Planning for the Coming Aliyah

In my opinion, the future of the Jewish People will be played out in Israel

 

Among the many outstanding qualities of the chareidi community of Eretz Yisrael, planning for the future does not rank near the top. The community has no professional organization comparable to Agudath Israel of America. The chareidi MKs come closest to constituting a professional group, but they have little in the way of resources at their disposal, and are too overwhelmed by the immediate demands on their time to devote much time to long-range planning. (Machon Haredi, founded by Mishpacha publisher Eli Paley, is the glaring exception to the failure to gather and analyze data about the community.)

Change, however, is inevitable, and it behooves us to study trend lines and attempt to anticipate the direction and magnitude of that change to the degree possible. One such trend is the large-scale aliyah to Eretz Yisrael of Jews from abroad that has already begun, and which, I believe, will continue to gain momentum.

The Jerusalem Post reported recently that aliyah had increased 31 percent over the preceding year, despite the obstacles created by COVID-19. A recent Shabbos guest mentioned that 32 families from one of the Bais Yaakovs in her “out of town” community made aliyah over the past summer.

And the United States will be only one source of that aliyah. Jews in Western Europe are under even more direct threat, in large part due to the large Muslim populations in their native countries. A 2018 report compiled by the European Fundamental Rights Agency found that just under 90 percent of the 16,000 Jews polled (a very large survey) felt that anti-Semitism had increased over the preceding year and 85 percent described it as a “very big or fairly big” problem.
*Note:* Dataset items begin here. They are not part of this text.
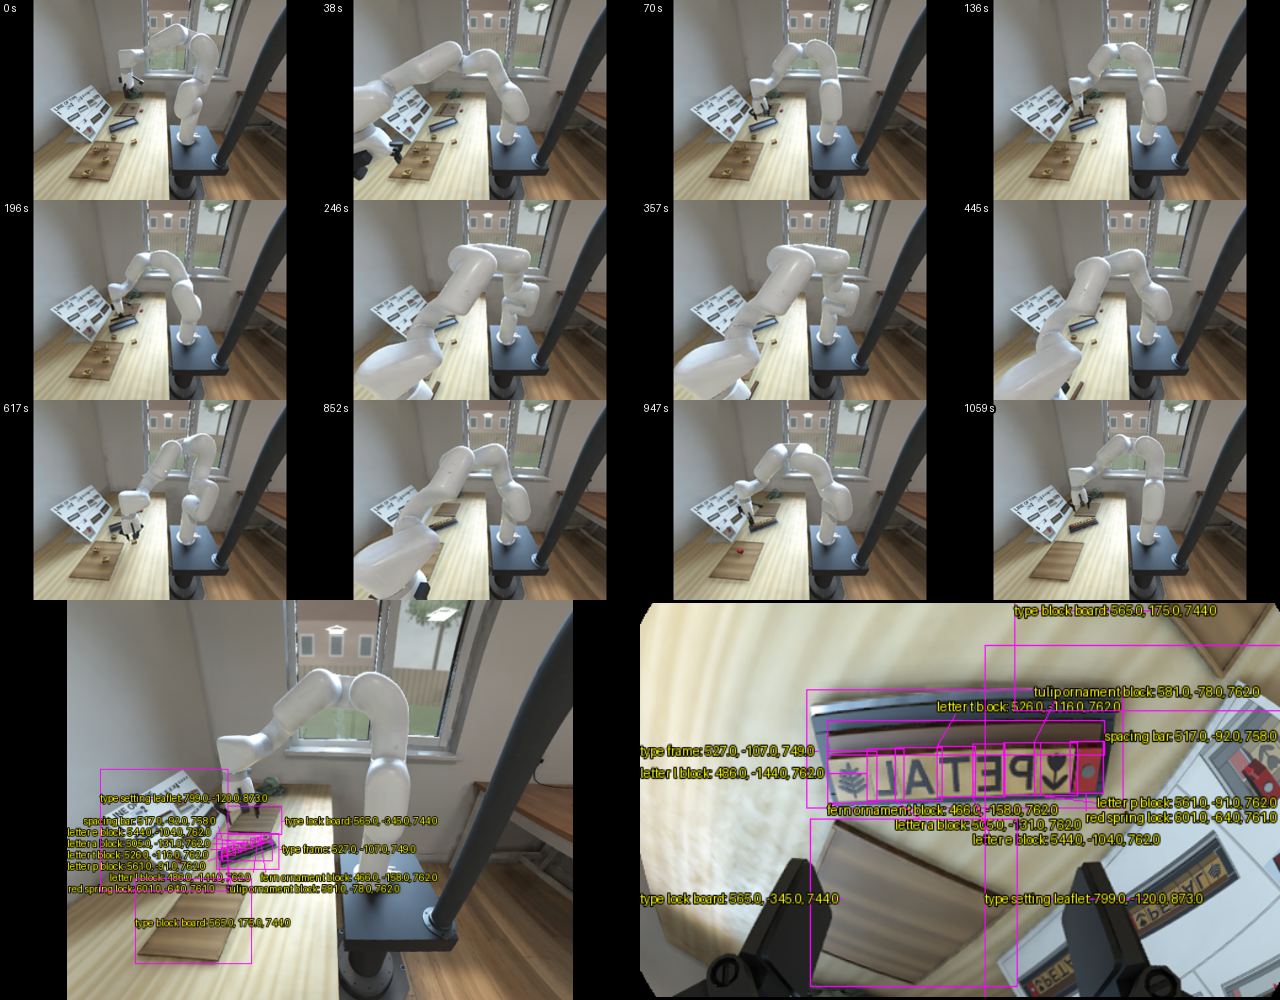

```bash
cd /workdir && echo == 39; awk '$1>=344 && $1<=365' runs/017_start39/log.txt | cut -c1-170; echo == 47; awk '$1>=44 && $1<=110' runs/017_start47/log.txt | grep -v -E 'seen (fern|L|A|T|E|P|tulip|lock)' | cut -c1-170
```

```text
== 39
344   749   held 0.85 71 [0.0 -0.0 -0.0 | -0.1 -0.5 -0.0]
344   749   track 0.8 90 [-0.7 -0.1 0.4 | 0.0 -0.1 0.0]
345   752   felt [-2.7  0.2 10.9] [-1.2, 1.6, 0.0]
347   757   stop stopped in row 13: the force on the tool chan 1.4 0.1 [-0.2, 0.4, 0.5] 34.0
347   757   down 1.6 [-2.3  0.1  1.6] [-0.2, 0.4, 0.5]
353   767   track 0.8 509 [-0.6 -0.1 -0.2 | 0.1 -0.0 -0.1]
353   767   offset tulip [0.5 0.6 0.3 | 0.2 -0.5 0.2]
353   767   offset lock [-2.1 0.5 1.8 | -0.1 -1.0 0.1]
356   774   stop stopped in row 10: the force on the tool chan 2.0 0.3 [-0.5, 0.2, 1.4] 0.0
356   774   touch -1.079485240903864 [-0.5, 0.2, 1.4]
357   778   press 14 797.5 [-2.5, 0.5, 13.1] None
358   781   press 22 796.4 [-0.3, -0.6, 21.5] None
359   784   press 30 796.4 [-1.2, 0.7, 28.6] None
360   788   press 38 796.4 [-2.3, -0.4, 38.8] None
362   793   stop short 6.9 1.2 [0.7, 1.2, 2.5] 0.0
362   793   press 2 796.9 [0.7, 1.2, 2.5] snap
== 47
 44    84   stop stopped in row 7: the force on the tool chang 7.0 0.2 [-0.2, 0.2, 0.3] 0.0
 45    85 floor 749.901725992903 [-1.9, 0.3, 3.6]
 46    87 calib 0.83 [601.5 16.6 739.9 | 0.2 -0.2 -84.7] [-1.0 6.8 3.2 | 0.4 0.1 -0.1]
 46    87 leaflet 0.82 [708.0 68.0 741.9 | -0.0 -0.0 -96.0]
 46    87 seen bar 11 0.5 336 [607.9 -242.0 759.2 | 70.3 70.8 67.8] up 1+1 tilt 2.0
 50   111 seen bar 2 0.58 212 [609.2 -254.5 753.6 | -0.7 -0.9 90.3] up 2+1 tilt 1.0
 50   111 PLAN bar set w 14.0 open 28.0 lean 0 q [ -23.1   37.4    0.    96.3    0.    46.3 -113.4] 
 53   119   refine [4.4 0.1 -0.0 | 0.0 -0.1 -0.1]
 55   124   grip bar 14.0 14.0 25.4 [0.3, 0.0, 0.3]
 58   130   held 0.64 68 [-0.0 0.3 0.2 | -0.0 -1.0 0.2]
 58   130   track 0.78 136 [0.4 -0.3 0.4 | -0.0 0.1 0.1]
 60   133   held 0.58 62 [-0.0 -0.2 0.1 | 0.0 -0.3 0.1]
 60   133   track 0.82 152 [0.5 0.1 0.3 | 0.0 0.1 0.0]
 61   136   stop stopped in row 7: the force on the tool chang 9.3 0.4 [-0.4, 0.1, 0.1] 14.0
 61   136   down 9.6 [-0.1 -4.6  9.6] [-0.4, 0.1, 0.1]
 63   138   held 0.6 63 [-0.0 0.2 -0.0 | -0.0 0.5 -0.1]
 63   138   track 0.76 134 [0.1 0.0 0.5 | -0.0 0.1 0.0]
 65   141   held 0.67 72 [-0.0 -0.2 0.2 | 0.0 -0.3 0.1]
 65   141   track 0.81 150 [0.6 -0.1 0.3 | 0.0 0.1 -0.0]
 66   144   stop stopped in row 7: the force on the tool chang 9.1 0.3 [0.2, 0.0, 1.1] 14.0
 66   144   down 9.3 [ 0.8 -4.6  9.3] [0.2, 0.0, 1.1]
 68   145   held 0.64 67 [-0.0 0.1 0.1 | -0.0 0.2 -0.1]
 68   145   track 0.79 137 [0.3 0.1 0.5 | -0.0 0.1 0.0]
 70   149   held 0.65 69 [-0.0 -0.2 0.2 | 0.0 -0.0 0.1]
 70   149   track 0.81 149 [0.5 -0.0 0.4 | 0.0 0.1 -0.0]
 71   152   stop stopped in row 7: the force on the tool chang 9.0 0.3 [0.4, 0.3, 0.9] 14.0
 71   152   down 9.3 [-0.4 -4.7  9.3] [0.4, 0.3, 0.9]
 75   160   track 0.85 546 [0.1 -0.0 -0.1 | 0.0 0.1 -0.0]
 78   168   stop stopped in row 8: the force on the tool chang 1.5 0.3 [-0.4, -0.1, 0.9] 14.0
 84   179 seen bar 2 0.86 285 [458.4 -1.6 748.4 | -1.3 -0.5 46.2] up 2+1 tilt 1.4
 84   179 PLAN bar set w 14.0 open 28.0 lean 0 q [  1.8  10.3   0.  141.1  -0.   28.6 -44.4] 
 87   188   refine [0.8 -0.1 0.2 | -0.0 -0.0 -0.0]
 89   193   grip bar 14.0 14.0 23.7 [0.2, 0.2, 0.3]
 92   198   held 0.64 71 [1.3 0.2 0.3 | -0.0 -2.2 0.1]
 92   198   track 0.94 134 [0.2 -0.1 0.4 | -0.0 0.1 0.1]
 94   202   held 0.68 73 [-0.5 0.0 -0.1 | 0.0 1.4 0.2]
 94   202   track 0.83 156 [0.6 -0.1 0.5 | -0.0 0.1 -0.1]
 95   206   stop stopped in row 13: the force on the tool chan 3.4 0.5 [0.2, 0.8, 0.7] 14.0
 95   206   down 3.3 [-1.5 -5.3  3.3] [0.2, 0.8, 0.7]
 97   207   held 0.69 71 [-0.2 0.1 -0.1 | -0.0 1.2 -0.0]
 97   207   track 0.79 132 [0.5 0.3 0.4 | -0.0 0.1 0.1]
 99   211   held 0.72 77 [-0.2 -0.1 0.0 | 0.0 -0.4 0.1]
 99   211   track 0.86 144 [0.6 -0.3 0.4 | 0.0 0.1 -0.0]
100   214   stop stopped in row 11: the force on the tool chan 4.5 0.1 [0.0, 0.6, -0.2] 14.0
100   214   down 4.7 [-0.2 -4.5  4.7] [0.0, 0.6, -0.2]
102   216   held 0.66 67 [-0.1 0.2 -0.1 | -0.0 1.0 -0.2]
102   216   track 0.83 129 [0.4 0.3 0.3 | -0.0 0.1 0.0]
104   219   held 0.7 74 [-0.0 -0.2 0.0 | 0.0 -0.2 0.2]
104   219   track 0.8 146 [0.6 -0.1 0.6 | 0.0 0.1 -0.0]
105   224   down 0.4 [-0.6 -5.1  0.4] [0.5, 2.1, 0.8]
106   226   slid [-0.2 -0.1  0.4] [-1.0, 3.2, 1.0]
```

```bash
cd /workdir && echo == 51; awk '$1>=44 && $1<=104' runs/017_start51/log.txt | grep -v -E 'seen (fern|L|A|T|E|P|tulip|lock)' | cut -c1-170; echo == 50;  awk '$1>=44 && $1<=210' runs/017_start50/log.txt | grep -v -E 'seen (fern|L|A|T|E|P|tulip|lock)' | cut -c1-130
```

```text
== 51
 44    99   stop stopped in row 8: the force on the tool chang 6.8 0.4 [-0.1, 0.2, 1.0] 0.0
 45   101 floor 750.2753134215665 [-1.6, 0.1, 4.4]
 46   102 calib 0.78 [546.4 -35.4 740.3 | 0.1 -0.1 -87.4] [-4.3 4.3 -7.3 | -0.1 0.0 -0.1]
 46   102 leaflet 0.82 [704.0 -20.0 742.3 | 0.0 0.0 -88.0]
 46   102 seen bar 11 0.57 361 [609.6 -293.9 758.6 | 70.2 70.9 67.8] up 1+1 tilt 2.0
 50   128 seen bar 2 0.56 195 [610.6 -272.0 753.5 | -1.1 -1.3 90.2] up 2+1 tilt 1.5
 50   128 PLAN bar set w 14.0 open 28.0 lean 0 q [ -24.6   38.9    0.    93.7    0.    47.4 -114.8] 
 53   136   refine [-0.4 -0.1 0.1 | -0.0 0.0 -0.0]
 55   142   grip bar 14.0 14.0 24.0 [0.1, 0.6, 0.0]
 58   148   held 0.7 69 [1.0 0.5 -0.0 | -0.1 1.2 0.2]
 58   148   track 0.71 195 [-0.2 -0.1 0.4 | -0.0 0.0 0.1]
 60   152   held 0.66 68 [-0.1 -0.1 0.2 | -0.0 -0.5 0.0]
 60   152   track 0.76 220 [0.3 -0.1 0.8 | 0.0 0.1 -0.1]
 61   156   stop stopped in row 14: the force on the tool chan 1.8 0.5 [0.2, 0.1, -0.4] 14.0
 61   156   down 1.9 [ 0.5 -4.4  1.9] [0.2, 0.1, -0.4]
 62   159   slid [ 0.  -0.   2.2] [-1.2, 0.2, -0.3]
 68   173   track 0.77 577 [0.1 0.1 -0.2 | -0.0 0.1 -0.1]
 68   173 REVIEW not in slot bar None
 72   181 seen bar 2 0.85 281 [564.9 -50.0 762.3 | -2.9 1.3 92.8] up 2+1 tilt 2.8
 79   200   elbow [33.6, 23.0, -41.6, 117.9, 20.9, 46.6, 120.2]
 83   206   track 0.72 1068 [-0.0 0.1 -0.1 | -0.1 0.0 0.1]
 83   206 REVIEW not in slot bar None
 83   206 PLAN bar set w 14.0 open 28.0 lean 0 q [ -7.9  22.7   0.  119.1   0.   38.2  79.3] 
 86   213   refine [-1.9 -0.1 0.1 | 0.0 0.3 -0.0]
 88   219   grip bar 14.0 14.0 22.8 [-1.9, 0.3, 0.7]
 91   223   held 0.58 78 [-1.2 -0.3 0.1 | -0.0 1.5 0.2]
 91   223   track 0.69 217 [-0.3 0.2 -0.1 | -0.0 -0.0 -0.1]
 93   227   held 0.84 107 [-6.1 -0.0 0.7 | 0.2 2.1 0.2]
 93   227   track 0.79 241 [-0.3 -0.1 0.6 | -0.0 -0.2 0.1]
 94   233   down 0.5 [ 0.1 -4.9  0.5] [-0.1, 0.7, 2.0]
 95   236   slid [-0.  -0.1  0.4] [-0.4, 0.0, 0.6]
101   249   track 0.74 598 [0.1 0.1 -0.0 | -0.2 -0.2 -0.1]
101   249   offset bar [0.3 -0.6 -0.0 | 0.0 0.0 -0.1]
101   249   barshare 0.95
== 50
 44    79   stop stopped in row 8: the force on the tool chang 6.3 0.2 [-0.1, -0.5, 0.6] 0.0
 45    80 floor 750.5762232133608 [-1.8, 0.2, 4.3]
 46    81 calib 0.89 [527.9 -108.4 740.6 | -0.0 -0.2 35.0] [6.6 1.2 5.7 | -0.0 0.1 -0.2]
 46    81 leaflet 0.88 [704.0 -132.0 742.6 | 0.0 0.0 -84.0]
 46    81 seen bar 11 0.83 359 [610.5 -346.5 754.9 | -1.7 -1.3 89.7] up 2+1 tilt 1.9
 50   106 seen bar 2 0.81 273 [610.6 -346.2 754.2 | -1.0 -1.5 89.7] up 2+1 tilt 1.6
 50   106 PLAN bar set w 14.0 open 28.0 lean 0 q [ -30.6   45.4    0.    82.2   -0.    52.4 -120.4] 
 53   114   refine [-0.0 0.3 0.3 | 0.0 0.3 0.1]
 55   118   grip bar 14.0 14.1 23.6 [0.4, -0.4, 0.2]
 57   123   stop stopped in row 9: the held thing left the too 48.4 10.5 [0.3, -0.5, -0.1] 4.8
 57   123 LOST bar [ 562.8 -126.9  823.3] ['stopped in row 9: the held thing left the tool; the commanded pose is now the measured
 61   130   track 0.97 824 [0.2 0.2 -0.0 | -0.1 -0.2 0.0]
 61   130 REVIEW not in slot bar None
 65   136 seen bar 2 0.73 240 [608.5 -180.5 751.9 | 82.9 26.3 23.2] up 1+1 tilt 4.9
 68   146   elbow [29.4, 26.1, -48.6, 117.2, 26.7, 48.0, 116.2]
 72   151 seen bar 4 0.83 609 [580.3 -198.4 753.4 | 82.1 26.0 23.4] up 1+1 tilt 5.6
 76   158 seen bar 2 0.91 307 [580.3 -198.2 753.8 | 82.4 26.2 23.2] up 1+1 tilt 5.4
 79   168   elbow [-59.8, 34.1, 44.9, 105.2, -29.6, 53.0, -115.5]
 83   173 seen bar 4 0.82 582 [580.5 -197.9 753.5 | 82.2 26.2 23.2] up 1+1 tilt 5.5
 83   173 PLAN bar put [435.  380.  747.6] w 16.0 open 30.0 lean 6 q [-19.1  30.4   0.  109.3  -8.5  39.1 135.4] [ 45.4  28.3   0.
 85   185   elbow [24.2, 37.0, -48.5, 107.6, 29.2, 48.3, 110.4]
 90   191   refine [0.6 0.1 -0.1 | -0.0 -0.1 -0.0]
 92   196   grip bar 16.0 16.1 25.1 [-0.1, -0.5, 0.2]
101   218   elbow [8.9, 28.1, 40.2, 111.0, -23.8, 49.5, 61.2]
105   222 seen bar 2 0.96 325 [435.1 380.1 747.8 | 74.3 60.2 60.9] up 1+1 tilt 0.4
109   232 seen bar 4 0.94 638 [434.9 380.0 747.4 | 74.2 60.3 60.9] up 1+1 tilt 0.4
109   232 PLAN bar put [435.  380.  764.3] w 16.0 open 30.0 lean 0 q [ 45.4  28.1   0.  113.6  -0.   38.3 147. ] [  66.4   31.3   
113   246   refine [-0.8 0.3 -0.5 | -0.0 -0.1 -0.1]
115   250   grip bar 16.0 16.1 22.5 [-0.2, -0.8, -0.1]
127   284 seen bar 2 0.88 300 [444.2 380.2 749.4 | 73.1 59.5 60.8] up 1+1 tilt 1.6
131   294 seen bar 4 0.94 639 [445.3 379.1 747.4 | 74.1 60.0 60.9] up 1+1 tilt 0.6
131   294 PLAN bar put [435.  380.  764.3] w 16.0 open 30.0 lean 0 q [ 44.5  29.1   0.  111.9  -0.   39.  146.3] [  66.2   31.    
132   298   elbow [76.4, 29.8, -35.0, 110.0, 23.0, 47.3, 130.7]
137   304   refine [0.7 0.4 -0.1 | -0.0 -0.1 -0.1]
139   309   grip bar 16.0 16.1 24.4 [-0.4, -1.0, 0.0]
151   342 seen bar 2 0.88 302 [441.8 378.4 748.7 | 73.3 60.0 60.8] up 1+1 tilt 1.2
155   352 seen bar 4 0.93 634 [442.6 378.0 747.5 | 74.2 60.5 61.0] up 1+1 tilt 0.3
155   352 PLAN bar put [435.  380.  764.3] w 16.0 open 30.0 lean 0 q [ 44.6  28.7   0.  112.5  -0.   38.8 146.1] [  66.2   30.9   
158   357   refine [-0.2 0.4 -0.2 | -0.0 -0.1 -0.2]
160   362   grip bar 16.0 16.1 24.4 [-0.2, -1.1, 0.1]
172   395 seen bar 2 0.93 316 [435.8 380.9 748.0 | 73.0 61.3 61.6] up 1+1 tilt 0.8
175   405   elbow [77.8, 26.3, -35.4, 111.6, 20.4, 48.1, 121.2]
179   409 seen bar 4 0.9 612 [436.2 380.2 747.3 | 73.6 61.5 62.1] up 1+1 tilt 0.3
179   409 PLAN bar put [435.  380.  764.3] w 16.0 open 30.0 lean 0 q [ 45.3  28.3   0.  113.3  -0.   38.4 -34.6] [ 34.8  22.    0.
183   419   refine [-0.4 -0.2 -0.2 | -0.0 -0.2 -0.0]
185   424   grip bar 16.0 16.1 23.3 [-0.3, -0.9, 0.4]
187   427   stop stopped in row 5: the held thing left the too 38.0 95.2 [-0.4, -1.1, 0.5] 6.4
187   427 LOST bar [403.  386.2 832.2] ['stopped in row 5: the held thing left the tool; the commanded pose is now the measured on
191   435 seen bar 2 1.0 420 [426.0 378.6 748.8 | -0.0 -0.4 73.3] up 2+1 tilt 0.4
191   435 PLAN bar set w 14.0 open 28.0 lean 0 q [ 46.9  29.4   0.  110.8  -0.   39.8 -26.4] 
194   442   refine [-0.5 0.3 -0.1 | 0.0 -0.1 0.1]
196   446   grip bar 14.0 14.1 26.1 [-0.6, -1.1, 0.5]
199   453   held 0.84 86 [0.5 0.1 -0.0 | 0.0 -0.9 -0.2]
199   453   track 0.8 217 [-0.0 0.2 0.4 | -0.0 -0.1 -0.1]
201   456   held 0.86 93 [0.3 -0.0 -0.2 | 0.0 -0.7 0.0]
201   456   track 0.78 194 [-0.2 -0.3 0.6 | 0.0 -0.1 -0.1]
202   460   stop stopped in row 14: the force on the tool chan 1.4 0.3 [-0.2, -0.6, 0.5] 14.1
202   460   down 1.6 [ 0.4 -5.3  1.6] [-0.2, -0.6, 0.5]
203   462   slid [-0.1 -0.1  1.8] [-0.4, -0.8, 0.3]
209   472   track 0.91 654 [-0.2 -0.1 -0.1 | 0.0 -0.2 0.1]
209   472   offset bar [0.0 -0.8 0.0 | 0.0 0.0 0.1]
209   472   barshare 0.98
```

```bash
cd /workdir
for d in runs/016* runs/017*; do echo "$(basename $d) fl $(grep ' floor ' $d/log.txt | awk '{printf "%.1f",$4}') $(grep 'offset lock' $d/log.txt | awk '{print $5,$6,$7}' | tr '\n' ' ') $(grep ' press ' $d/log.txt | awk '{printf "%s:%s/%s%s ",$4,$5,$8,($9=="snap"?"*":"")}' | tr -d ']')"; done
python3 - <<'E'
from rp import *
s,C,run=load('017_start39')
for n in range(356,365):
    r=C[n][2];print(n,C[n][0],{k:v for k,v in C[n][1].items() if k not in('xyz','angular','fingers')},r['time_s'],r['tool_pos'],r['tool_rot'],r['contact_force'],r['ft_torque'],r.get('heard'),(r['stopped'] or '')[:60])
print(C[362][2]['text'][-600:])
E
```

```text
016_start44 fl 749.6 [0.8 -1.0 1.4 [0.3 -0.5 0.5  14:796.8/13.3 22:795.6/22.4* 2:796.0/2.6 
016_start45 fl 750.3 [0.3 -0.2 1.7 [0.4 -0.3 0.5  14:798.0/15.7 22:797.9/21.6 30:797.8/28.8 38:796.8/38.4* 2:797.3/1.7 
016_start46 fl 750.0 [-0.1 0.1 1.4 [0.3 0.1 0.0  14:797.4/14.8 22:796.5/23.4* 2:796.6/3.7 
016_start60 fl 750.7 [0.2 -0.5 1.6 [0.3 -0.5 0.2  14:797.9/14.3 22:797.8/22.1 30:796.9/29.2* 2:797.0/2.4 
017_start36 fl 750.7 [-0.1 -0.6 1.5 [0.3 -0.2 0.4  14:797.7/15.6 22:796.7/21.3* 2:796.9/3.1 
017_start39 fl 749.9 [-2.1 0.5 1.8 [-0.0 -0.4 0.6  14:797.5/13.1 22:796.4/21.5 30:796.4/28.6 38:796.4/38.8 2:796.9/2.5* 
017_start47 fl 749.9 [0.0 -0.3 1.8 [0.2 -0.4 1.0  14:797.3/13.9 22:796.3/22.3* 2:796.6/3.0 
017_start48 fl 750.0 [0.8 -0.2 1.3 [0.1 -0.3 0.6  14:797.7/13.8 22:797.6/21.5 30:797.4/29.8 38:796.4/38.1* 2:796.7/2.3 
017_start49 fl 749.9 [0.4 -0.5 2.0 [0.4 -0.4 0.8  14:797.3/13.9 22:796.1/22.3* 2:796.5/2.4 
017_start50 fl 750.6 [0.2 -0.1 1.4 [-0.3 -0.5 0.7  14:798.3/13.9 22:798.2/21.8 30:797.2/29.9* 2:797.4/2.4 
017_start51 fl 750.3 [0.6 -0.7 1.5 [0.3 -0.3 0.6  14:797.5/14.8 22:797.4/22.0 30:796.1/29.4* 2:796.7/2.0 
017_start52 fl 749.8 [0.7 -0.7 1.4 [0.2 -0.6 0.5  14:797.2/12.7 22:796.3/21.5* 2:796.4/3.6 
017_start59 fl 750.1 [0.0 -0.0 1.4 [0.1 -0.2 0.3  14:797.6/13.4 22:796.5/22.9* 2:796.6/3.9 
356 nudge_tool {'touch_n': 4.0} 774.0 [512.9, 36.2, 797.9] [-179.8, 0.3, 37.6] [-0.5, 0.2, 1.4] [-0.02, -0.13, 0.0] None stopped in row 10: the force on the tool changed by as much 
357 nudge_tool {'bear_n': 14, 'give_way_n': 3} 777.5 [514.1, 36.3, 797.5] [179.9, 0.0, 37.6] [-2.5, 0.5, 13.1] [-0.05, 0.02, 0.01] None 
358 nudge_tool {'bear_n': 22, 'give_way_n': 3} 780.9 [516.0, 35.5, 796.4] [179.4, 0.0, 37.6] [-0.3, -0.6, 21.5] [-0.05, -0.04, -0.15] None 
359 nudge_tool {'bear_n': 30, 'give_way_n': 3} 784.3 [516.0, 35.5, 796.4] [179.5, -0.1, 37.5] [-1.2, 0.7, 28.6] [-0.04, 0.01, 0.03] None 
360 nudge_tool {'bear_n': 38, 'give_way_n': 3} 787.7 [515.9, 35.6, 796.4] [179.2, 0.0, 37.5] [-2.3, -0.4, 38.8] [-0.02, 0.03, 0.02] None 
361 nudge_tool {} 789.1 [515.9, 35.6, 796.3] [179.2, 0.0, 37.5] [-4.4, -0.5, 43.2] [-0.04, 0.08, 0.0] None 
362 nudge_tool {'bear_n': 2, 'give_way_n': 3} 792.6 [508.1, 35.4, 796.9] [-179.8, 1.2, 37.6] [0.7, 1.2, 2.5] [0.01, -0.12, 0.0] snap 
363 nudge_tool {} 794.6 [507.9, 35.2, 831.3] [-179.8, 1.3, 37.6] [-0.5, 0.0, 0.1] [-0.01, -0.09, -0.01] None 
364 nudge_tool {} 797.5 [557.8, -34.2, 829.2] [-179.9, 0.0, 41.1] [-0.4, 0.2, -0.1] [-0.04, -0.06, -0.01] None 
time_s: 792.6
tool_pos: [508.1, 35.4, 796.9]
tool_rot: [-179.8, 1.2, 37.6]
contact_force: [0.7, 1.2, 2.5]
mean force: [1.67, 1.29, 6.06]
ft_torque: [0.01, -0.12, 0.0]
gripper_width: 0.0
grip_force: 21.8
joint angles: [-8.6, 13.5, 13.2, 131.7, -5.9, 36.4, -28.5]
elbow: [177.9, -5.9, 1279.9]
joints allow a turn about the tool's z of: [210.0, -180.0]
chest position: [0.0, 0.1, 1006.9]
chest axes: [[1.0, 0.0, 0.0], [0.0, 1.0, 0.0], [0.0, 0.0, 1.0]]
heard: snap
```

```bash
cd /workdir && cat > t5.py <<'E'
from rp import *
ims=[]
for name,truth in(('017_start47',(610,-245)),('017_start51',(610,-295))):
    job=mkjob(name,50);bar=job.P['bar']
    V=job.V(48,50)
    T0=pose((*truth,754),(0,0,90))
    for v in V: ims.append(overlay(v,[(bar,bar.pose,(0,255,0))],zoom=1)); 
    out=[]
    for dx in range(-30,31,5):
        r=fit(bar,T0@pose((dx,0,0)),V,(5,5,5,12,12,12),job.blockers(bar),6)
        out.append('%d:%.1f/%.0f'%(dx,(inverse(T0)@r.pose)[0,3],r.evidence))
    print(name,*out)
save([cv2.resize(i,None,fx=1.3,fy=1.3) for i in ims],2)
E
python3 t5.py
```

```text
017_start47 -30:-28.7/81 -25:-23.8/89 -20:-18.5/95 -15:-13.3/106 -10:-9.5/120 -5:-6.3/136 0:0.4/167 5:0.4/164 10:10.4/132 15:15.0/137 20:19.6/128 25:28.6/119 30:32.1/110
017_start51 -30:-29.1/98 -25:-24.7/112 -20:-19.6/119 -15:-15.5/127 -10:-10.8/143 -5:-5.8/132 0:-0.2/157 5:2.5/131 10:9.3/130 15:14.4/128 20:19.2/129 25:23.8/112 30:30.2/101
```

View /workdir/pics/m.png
That EU study further revealed that of the most serious incidents of anti-Semitic harassment, 30 percent come from extremist Muslims, 21 percent from those on the left, and 13 percent from the right.

Annika Hernroth-Rothstein, a third generation Swedish Jew, writes in a poignant essay in the current issue of Sapir Journal that Europe’s Jews will soon be missed in Europe. “Not as citizens, but as enemies. Were Europe to become Judenrein, the continent would be without a scapegoat for its ever-growing problems.”

In America, the stereotypical anti-Semite is no longer David Duke or a member of the Aryan Nations doing paramilitary training in a forest in Idaho; he or she is an organizer of Israel Apartheid Week on campus, or a spokesperson for BLM. Proponents of intersectional theory, linking all “oppressed” groups together, have managed to omit the Jews, despite our rather impressive history as victims of murderous attacks, and to locate us firmly in the camp of the bearers of “white privilege.”

Of all the hatreds, anti-Semitism is the one that carries the least social and political cost today. The English lord who told British journalist Penelope Wyatt 20 years ago, “Thank G-d, we can once again say what we think of the Jews [due to Israel],” fully captured that attitude. In a recent survey of identified Jewish college students in America, 50 percent said that they had felt compelled at some point to hide their Jewishness on campus.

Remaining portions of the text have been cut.